According to the complaint, DeBellis joined the LAPD in 1996 and is a practicing Buddhist-Wiccan. After experiencing sexual harassment in March 2011 at the North Hollywood Division, she requested and was granted a transfer to the West Valley Division, where she was assigned to Crime Analysis Detail, the suit states.

While at West Valley a male police officer, Thomas Tenney, in the presence of others made "inappropriate sex and gender-based comments to (DeBellis)" and also mentioned "his dislike and disrespect for women, including his own wife, mother, in-laws and several female officers Tenney supposedly tried to have fired because of their incompetence," according to the lawsuit.

"You better not rat me out," Tenney once warned DeBellis, the suit alleges.

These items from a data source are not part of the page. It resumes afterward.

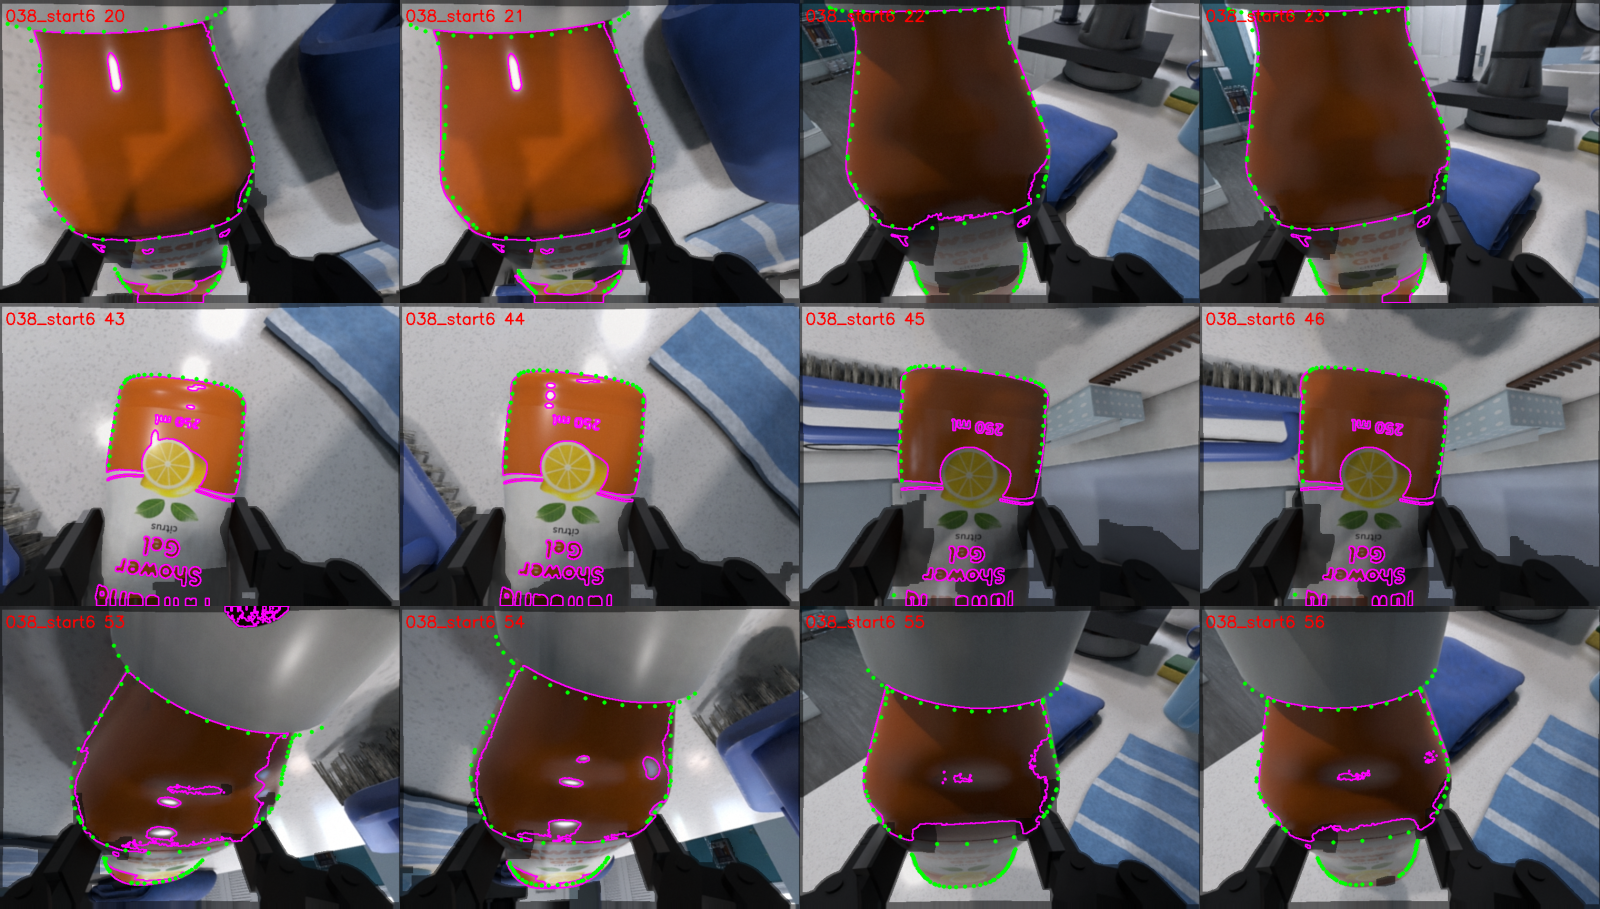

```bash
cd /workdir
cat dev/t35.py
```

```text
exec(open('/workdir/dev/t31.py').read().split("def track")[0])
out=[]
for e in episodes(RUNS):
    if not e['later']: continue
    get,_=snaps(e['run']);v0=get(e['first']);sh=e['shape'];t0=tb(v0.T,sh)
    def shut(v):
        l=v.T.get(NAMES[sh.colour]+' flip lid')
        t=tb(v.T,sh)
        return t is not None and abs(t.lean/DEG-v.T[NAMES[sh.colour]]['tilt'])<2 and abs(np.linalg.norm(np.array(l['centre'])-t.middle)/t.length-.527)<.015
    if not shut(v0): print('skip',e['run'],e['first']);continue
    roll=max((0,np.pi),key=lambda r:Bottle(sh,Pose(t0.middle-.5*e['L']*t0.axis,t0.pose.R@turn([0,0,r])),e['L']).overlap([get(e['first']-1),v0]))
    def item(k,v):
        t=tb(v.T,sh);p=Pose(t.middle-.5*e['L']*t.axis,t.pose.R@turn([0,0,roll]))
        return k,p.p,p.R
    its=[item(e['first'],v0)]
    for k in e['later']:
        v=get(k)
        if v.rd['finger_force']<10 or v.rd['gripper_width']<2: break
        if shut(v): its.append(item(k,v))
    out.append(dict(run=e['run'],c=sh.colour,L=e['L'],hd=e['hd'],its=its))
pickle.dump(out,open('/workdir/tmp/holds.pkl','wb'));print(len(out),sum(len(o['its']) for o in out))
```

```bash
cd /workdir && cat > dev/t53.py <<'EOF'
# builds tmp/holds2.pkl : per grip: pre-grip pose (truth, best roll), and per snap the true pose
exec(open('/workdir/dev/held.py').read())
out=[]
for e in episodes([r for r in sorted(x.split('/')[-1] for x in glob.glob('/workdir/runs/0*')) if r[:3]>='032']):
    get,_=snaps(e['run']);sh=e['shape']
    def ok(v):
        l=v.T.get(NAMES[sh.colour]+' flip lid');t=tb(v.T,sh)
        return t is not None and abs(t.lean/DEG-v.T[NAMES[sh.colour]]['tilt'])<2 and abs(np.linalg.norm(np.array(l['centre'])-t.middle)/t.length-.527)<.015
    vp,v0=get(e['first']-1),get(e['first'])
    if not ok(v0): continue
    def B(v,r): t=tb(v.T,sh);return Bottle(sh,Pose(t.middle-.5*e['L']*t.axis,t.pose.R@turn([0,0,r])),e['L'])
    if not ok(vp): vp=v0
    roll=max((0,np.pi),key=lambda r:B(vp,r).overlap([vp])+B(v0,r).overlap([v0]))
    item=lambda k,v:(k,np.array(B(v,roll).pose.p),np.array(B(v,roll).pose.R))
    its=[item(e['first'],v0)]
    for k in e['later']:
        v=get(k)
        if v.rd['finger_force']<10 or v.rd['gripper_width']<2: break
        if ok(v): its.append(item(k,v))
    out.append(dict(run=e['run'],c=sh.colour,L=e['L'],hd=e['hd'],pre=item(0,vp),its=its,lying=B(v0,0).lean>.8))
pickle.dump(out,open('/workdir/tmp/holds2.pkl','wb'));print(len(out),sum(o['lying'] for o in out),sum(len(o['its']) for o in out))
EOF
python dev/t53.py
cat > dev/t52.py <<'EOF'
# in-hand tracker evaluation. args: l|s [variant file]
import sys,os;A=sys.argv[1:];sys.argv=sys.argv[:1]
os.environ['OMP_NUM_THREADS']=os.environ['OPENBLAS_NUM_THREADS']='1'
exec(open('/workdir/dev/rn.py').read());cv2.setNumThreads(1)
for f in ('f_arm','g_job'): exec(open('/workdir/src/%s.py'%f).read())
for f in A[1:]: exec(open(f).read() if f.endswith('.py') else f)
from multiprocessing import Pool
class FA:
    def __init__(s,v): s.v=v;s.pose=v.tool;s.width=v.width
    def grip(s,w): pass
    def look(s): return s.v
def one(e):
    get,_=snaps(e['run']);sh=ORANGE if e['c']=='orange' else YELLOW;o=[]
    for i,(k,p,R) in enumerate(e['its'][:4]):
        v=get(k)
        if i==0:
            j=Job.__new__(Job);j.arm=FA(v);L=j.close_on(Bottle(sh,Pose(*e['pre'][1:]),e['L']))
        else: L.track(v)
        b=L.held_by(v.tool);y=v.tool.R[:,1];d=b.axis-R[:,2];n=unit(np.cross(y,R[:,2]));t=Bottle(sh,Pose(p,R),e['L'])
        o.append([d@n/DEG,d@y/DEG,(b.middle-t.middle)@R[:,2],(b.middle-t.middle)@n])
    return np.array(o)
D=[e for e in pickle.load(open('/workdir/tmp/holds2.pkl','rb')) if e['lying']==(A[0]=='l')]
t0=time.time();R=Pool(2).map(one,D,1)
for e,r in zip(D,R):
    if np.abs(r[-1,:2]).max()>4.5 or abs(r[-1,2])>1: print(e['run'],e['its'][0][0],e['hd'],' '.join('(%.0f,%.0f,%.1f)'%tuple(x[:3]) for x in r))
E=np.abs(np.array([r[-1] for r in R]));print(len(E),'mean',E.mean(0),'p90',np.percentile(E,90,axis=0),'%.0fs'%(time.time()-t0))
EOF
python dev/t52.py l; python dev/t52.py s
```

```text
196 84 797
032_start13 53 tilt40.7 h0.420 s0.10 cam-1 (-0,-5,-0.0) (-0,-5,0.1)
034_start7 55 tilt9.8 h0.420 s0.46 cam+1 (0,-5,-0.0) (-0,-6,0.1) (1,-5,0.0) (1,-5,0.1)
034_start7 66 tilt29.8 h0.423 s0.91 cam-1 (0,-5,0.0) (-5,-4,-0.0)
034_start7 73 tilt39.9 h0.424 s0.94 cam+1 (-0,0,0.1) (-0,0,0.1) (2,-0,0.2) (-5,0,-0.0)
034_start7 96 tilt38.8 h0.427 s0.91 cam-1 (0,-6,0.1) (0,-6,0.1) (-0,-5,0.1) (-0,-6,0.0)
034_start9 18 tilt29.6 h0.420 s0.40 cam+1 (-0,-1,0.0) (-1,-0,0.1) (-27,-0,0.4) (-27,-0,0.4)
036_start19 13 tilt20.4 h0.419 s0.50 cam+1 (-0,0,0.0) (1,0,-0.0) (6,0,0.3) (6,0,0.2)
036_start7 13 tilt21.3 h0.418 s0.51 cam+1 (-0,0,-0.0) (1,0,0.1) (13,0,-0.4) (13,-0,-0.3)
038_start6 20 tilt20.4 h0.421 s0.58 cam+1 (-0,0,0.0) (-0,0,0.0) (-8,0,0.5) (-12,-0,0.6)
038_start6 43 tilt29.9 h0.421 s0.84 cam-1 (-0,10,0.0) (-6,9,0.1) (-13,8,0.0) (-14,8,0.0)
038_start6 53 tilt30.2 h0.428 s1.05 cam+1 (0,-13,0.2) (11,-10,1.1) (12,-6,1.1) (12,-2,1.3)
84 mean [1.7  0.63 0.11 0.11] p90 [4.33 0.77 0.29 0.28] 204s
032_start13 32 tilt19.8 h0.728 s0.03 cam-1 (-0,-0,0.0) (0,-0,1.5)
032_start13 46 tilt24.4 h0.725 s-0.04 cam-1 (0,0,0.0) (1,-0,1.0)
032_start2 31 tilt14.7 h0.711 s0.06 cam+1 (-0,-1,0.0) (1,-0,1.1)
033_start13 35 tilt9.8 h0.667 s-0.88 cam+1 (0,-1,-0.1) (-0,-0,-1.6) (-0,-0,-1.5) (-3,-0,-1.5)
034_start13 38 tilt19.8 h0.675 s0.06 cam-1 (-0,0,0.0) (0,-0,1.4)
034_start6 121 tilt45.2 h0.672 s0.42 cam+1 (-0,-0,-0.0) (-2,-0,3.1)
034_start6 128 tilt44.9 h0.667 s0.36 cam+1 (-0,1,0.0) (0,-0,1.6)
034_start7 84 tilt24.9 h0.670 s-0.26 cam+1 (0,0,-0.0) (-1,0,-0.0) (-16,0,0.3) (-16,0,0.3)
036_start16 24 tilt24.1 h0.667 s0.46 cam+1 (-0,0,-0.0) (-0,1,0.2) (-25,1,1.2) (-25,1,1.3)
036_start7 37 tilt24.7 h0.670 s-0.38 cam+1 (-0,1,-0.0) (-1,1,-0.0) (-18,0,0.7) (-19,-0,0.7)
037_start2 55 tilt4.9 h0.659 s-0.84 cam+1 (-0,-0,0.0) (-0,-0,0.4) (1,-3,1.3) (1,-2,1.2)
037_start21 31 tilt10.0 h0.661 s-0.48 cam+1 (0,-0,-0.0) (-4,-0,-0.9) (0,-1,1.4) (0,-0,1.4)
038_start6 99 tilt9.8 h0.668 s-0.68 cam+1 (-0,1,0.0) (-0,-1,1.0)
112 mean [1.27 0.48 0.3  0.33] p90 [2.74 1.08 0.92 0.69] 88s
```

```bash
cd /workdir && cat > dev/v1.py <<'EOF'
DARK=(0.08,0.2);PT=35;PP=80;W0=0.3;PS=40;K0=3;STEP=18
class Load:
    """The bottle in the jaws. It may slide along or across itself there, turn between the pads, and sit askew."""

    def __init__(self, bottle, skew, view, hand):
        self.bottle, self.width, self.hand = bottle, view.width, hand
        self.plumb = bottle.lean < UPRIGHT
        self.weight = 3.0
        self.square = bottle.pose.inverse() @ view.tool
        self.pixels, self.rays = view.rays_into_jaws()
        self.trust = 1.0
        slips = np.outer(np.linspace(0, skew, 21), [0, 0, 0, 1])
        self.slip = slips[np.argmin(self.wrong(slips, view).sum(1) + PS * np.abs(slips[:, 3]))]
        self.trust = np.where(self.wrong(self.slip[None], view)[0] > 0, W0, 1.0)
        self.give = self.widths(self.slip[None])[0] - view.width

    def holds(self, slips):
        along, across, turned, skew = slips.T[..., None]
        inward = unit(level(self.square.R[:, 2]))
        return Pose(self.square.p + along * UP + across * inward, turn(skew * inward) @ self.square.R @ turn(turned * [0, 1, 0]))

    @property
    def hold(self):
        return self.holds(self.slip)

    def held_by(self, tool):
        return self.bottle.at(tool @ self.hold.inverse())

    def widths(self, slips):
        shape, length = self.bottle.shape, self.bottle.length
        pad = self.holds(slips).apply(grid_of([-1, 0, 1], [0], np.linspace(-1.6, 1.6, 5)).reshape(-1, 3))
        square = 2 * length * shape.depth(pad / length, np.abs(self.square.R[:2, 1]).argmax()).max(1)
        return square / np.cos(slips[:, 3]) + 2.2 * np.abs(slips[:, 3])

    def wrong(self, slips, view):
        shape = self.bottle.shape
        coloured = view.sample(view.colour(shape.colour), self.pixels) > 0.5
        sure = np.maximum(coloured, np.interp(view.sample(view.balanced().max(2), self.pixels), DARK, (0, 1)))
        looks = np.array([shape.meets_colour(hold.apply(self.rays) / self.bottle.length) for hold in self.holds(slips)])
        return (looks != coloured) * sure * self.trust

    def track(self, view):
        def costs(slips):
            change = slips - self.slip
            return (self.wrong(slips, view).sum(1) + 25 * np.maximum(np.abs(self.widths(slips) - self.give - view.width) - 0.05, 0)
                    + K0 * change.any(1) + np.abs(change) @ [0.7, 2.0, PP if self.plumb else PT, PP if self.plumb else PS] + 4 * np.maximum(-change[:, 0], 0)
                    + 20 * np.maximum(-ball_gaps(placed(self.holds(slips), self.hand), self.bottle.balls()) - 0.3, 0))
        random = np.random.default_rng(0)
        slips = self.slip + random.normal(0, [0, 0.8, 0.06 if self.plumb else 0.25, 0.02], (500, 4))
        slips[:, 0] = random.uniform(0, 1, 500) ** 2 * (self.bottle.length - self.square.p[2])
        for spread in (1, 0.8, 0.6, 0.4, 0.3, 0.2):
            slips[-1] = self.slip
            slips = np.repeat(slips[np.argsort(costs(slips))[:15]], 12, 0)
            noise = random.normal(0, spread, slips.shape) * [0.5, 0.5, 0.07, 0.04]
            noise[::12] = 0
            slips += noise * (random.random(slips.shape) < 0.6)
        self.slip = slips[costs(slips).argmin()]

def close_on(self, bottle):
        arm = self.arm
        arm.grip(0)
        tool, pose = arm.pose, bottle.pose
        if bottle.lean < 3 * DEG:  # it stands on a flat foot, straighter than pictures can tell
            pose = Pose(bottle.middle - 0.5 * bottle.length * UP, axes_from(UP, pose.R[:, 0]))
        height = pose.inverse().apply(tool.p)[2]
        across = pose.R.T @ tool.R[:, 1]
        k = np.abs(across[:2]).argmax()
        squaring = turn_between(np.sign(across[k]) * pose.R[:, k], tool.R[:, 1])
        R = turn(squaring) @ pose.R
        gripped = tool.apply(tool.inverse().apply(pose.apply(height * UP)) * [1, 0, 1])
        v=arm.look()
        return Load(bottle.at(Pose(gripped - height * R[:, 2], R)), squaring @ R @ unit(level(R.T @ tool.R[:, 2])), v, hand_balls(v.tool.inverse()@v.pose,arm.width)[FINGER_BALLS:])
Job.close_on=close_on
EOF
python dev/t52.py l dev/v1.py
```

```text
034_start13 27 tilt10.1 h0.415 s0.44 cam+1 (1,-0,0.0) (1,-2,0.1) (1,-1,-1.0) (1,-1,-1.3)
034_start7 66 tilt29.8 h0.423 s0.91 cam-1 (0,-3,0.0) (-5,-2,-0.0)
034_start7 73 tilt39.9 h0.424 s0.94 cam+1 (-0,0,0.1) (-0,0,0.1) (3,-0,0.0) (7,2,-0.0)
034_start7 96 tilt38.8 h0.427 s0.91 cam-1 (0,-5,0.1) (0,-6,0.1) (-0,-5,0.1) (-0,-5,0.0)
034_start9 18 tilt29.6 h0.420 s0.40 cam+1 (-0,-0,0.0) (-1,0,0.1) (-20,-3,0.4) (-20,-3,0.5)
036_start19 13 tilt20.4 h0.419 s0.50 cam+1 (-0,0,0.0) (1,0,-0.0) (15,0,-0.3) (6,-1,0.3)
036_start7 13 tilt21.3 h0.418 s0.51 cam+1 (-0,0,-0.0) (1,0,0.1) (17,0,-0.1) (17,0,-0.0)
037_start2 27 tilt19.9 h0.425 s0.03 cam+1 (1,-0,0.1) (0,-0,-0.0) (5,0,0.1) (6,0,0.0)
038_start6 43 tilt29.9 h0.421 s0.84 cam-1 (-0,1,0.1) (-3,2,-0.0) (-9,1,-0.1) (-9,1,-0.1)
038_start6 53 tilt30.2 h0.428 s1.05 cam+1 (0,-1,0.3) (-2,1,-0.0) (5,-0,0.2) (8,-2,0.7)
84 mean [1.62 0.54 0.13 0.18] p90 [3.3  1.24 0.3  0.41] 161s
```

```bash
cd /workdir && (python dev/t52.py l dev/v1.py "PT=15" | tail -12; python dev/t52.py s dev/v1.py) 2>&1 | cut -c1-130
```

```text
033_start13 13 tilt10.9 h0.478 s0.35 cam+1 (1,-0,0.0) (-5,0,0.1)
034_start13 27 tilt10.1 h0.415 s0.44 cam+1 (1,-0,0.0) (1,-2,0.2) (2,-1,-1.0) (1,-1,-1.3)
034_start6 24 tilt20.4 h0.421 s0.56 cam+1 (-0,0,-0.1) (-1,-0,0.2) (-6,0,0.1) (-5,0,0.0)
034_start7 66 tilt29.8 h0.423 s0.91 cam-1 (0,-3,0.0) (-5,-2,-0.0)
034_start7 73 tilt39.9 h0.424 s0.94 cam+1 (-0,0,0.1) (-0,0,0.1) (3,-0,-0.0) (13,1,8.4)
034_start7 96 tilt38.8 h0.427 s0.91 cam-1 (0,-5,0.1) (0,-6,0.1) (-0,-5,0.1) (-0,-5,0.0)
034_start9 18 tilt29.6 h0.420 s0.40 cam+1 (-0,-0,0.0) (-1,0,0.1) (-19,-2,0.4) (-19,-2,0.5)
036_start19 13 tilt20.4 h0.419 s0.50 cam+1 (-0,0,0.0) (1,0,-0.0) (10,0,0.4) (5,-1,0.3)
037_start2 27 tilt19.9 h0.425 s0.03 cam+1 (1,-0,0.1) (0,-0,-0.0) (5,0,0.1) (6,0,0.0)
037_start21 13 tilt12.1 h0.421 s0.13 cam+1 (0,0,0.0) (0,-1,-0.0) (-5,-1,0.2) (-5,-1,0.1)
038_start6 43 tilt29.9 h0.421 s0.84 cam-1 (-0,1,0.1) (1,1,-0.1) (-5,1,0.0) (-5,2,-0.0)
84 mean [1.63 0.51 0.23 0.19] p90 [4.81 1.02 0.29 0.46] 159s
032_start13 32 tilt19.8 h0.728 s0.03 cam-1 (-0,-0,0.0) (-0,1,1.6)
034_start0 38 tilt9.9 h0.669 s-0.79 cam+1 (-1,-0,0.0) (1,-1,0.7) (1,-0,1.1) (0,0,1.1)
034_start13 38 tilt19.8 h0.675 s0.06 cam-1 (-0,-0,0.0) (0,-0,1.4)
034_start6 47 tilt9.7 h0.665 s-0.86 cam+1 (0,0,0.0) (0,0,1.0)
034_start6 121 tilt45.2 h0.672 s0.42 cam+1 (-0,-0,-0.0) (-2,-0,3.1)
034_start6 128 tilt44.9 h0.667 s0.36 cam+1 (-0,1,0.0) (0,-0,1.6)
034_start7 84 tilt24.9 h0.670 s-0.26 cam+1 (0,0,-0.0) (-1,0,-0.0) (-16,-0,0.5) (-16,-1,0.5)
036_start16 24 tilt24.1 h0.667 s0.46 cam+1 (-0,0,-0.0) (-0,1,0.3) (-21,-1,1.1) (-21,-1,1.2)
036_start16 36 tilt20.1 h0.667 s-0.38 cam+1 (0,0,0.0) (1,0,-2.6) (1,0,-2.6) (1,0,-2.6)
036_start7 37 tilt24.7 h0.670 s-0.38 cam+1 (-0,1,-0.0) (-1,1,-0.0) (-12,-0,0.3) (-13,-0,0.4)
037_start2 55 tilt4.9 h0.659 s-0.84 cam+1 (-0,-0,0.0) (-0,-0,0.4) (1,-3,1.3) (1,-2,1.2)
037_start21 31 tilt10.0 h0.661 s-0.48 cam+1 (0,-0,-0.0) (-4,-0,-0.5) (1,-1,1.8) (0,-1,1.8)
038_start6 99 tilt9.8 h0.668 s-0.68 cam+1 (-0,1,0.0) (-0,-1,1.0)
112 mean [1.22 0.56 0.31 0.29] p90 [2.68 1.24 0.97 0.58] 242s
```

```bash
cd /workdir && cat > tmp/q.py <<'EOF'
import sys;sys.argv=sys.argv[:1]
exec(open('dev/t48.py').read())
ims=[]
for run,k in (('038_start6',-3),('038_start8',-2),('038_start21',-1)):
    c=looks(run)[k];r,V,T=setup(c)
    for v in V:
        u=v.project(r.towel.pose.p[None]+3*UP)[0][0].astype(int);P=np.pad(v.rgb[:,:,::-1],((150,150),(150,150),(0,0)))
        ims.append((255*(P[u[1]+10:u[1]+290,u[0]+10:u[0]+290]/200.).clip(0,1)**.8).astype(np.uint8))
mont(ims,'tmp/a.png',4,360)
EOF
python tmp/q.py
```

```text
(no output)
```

DeBellis went on maternity leave in July 2012 and returned to work the following January, the suit states. She began to breastfeed her child during breaks as she was entitled under LAPD policy, the suit states.

However, while DeBellis was preparing to take a lactation break in February 2013, Tenney -- who had been reassigned to the Gang Enforcement Detail -- walked over to her and asked, "Are you going to milk it?" according to the complaint.

"(DeBellis) was offended by Tenney's harassing and sexually degrading comment, but walked away from Tenney without responding for fear of further harassment, discrimination or retaliation if she did so," the suit states.

That same month, Tenney came to work with a mark on his forehead obtained from an Ash Wednesday ceremony, the suit states.

DeBellis told Tenney that she no longer practices Catholicism and was now a Buddhist-Wiccan and a priestess, the suit states.

"Tenney was visibly upset and appeared disgusted by plaintiff's comment and told (her), 'Women cannot be priests,"'  according to the complaint.

Tenney later told DeBellis she "cannot switch religions" and that she "will burn in hell," the suit states.

In March 2013, DeBellis found that someone put a "Blues Brothers" poster near her workplace entitled "We're on a Mission From God," a famous line from the hit 1980 film.

DeBellis' partner took the poster down and threw it away, the suit states. When Tenney later noticed it had been removed, he told a reserve officer with him, "Someone stole my poster. I'm going to make a theft report," according to the lawsuit.

After DeBellis explained that her partner took the poster away because she found it offensive, Tenney replied, "Are you kidding?," as he and the reserve officer walked away making light of the incident, the suit states.

On several occasions, Tenney tied several rubber bands together and shot them at DeBellis head on various occasions, including when she was pregnant, the suit states. Tenney joked that he was trying to hit something else, according to the complaint.

Despite her complaints to management and their promises to address her issues with Tenney, DeBellis continued to have problems with him and was threatened with a transfer, the suit states. However, after she persisted with her complaints Tenney was removed to another station last October, the suit states.

But in retaliation for her efforts, other officers in her division began to ostracize her and "treated her like an outcast" for coming forward with her complaints, according to the lawsuit.

The alleged internal backlash against DeBellis continues, the suit states. Last month another officer advised a male colleague of the plaintiff, "You have to watch Victoria DeBellis," according to the complaint.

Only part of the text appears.